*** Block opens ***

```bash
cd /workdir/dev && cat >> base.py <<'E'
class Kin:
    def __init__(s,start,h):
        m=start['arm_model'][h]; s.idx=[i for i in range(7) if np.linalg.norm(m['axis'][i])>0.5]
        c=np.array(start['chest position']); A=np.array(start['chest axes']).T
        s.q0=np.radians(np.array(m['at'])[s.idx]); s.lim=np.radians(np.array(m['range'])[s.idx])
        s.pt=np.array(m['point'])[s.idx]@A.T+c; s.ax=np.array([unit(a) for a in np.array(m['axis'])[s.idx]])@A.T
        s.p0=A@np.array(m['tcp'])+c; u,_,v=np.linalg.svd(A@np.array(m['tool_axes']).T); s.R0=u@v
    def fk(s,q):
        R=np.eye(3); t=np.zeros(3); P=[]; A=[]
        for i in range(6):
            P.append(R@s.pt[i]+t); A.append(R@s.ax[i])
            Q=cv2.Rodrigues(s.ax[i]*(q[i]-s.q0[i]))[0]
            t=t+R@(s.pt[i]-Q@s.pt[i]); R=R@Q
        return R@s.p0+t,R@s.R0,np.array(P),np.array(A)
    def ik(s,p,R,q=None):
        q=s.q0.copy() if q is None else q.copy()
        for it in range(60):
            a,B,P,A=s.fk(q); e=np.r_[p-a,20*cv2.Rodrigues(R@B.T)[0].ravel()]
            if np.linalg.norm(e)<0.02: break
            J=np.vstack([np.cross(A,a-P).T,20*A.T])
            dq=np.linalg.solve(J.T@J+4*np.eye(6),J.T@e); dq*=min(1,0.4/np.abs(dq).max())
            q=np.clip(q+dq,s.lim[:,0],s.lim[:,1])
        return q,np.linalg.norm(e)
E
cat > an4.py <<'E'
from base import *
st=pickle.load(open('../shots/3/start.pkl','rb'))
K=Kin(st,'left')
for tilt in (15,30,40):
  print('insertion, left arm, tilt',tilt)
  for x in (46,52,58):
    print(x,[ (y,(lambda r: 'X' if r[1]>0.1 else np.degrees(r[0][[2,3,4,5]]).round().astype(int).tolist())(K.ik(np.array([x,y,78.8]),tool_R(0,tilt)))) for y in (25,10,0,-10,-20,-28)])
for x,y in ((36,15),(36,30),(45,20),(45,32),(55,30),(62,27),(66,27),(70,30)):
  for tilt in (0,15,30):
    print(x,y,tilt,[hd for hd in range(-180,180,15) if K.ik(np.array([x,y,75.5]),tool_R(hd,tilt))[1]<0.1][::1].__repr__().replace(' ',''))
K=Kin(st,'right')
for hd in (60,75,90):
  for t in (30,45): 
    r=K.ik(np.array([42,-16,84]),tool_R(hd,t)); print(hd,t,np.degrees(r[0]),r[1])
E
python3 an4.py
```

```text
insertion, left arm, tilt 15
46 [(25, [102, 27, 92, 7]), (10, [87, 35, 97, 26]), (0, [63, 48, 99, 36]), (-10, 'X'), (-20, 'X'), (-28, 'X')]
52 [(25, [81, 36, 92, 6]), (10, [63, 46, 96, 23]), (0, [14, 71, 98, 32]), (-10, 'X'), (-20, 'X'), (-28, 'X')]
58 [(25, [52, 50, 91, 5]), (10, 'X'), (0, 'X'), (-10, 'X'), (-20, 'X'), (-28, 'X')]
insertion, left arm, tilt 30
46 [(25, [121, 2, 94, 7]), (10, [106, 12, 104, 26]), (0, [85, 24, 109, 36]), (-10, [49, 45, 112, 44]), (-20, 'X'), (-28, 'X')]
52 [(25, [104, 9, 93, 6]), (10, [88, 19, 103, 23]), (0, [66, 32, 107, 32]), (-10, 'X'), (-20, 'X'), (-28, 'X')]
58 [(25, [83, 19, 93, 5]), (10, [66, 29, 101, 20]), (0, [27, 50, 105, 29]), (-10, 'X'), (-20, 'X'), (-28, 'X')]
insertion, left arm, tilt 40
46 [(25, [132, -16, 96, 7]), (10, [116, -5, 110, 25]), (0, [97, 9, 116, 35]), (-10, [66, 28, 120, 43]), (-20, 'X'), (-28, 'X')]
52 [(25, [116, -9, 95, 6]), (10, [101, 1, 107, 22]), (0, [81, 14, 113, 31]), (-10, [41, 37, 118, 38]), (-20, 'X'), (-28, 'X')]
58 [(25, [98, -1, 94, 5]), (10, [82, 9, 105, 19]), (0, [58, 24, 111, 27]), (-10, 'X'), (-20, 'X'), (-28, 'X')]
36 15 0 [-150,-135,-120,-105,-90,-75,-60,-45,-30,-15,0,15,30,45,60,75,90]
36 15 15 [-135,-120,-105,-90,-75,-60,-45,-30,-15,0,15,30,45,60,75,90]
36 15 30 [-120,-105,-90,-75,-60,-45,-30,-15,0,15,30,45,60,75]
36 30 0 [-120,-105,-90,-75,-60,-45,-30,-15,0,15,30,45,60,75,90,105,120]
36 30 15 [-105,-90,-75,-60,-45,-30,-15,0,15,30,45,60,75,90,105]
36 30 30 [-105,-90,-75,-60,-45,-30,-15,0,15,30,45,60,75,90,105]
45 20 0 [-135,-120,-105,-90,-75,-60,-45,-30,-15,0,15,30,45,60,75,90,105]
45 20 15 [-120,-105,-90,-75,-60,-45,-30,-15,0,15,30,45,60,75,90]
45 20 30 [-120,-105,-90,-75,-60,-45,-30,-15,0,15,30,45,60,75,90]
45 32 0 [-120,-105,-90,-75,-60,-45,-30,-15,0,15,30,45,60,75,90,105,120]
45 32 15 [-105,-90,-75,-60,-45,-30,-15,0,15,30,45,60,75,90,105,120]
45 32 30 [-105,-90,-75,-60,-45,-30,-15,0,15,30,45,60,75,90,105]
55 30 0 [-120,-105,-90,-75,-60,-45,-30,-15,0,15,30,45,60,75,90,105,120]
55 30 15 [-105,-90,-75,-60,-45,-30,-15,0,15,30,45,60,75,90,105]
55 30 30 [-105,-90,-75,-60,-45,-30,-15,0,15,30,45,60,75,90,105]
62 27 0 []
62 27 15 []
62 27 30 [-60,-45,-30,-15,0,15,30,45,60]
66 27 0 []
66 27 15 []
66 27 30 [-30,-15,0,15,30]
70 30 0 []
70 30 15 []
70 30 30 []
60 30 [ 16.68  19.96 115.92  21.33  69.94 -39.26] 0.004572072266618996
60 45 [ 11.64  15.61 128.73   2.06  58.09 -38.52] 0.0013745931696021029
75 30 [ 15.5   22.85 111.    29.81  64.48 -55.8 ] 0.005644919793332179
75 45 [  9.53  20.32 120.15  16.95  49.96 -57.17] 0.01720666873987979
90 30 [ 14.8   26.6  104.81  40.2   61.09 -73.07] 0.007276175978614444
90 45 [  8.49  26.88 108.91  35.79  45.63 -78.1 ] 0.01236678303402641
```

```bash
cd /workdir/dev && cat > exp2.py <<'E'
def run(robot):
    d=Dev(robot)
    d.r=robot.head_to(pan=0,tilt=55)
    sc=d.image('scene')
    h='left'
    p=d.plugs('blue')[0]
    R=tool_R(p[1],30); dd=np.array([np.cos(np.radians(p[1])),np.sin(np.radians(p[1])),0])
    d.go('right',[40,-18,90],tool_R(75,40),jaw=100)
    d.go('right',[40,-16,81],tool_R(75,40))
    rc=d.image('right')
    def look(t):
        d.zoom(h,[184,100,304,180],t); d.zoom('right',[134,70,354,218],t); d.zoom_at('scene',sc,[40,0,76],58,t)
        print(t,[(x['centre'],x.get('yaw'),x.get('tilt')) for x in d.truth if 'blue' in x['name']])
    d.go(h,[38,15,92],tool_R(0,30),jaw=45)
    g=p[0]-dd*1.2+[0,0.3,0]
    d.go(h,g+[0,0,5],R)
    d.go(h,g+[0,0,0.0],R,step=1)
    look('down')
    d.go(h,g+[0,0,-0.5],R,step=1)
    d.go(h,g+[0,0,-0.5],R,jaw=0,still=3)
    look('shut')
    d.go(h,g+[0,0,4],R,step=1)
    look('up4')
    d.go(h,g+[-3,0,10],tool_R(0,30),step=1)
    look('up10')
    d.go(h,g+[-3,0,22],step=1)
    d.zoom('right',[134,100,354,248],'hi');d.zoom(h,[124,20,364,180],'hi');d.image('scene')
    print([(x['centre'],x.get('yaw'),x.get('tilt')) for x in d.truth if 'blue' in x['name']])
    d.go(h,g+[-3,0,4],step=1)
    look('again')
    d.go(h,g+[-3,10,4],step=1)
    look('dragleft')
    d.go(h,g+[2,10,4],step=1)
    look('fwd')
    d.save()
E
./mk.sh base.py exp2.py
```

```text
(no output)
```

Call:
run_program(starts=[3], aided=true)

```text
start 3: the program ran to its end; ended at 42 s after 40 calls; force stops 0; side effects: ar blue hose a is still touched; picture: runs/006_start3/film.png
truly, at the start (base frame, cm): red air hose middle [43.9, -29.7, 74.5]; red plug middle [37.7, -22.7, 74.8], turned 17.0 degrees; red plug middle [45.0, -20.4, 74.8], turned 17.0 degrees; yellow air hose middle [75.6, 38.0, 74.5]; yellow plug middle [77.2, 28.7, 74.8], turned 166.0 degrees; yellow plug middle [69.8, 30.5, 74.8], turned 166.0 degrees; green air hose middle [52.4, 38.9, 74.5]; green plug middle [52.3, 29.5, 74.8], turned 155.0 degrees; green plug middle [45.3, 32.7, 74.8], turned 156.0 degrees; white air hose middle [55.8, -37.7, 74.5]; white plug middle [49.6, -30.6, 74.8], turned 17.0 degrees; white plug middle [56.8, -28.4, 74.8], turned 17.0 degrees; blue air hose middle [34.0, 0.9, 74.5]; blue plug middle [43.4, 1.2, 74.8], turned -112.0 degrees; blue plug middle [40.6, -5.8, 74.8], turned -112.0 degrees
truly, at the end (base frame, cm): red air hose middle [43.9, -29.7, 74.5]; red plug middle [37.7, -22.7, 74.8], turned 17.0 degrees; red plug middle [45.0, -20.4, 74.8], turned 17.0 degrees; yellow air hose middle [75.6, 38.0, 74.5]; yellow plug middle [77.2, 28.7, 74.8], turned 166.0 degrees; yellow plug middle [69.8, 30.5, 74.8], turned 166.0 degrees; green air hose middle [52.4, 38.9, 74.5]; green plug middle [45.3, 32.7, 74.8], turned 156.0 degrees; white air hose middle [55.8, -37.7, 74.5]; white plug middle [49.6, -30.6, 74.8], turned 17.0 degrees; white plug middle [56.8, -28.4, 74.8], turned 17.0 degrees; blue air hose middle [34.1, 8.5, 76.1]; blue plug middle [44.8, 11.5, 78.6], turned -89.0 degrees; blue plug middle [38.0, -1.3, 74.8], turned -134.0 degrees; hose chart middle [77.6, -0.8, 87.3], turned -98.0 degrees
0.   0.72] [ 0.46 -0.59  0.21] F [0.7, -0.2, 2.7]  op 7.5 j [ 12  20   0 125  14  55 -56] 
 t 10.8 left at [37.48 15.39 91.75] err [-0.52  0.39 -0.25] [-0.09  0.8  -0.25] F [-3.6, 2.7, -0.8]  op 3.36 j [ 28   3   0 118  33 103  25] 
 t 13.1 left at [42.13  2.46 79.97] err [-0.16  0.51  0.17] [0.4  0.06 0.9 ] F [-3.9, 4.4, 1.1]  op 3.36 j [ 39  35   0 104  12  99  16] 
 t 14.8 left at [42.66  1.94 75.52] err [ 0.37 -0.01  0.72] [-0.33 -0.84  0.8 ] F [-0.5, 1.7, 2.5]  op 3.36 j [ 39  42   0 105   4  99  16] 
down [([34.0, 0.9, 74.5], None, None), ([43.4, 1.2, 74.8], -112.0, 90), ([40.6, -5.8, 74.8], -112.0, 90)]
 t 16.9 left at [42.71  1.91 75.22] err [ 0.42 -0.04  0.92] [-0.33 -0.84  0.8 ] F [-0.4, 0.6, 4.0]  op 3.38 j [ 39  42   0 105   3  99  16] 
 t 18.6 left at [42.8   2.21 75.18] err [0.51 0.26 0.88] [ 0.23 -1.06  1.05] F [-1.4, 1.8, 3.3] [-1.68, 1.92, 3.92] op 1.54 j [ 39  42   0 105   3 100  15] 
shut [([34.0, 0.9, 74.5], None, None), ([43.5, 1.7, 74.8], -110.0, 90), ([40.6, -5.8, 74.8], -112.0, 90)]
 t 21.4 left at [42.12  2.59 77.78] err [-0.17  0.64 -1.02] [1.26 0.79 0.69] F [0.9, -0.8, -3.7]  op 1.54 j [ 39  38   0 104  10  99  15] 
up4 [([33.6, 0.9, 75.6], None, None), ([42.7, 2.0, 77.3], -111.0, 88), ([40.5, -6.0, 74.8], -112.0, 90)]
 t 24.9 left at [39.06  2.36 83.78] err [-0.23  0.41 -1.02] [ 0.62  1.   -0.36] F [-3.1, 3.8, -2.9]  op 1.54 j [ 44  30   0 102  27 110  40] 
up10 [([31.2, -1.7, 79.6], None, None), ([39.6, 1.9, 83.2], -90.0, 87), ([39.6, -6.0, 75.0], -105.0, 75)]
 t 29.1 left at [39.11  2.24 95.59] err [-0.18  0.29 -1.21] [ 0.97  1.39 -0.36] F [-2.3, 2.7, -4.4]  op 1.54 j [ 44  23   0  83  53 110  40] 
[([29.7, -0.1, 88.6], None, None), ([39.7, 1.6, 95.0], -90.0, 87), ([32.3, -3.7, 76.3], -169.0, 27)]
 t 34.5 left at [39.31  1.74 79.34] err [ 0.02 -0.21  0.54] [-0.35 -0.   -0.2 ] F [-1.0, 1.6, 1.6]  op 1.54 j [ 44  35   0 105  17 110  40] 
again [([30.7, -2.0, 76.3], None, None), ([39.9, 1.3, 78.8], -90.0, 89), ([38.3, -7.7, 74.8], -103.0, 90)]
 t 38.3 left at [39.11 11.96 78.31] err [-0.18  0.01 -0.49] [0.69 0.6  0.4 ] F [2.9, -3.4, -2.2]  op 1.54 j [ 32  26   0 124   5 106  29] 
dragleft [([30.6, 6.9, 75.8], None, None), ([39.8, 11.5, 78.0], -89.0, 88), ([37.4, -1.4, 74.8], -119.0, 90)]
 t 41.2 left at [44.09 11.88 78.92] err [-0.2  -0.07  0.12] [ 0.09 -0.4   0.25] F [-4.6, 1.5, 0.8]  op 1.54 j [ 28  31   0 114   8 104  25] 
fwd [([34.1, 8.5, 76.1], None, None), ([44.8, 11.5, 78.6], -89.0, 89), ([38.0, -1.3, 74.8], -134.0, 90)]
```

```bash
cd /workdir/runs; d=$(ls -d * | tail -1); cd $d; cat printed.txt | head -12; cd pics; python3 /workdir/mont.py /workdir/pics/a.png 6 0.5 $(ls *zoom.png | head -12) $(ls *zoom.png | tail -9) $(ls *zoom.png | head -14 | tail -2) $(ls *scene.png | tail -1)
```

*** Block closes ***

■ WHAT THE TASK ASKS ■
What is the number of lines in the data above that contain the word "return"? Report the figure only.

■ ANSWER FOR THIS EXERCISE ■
2